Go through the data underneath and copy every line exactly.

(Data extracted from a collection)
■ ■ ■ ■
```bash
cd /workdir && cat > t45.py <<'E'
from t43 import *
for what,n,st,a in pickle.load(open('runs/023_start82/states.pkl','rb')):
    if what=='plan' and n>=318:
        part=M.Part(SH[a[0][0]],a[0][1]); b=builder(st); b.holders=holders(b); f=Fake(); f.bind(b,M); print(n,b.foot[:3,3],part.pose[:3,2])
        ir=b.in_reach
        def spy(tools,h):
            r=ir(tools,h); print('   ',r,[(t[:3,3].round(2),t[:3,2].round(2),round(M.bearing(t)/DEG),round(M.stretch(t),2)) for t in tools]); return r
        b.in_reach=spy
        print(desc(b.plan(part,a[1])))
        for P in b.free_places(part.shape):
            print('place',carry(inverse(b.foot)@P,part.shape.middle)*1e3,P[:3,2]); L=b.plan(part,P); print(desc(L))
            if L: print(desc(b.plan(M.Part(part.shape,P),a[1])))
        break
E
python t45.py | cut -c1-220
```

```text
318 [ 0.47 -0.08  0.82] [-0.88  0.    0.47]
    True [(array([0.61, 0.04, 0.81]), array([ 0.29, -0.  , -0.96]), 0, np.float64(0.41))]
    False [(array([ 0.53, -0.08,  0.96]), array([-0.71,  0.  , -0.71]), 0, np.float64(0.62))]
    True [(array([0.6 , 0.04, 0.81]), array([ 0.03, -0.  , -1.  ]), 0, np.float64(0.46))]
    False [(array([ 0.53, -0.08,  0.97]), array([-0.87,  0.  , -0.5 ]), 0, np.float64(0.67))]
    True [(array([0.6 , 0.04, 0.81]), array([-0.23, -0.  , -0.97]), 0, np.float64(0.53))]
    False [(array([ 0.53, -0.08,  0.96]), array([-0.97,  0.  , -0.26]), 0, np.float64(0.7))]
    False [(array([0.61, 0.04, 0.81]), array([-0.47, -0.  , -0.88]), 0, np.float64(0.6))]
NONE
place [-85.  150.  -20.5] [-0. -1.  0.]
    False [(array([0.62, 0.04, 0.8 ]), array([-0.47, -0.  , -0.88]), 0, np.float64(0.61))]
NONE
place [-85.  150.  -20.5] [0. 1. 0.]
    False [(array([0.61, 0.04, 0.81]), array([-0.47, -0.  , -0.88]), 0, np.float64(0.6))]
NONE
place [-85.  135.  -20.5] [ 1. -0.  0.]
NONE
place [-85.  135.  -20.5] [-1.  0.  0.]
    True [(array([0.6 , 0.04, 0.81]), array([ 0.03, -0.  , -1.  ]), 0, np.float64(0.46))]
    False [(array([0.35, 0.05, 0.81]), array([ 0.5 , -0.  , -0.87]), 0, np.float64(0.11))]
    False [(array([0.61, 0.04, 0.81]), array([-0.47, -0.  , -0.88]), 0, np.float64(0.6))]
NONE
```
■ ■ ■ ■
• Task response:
```bash
cd /workdir && cat > t45.py <<'E'
from t43 import *
for what,n,st,a in pickle.load(open('runs/023_start82/states.pkl','rb')):
    if what=='plan' and n>=318:
        part=M.Part(SH[a[0][0]],a[0][1]); b=builder(st); b.holders=holders(b); f=Fake(); f.bind(b,M); print(n,b.foot[:3,3],part.pose[:3,2])
        ir=b.in_reach
        def spy(tools,h):
            r=ir(tools,h); print('   ',r,[(t[:3,3].round(2),t[:3,2].round(2),round(M.bearing(t)/DEG),round(M.stretch(t),2)) for t in tools]); return r
        b.in_reach=spy
        print(desc(b.plan(part,a[1])))
        for P in b.free_places(part.shape):
            print('place',carry(inverse(b.foot)@P,part.shape.middle)*1e3,P[:3,2]); L=b.plan(part,P); print(desc(L))
            if L: print(desc(b.plan(M.Part(part.shape,P),a[1])))
        break
E
python t45.py | cut -c1-220
```

```text
318 [ 0.47 -0.08  0.82] [-0.88  0.    0.47]
    True [(array([0.61, 0.04, 0.81]), array([ 0.29, -0.  , -0.96]), 0, np.float64(0.41))]
    False [(array([ 0.53, -0.08,  0.96]), array([-0.71,  0.  , -0.71]), 0, np.float64(0.62))]
    True [(array([0.6 , 0.04, 0.81]), array([ 0.03, -0.  , -1.  ]), 0, np.float64(0.46))]
    False [(array([ 0.53, -0.08,  0.97]), array([-0.87,  0.  , -0.5 ]), 0, np.float64(0.67))]
    True [(array([0.6 , 0.04, 0.81]), array([-0.23, -0.  , -0.97]), 0, np.float64(0.53))]
    False [(array([ 0.53, -0.08,  0.96]), array([-0.97,  0.  , -0.26]), 0, np.float64(0.7))]
    False [(array([0.61, 0.04, 0.81]), array([-0.47, -0.  , -0.88]), 0, np.float64(0.6))]
NONE
place [-85.  150.  -20.5] [-0. -1.  0.]
    False [(array([0.62, 0.04, 0.8 ]), array([-0.47, -0.  , -0.88]), 0, np.float64(0.61))]
NONE
place [-85.  150.  -20.5] [0. 1. 0.]
    False [(array([0.61, 0.04, 0.81]), array([-0.47, -0.  , -0.88]), 0, np.float64(0.6))]
NONE
place [-85.  135.  -20.5] [ 1. -0.  0.]
NONE
place [-85.  135.  -20.5] [-1.  0.  0.]
    True [(array([0.6 , 0.04, 0.81]), array([ 0.03, -0.  , -1.  ]), 0, np.float64(0.46))]
    False [(array([0.35, 0.05, 0.81]), array([ 0.5 , -0.  , -0.87]), 0, np.float64(0.11))]
    False [(array([0.61, 0.04, 0.81]), array([-0.47, -0.  , -0.88]), 0, np.float64(0.6))]
NONE
```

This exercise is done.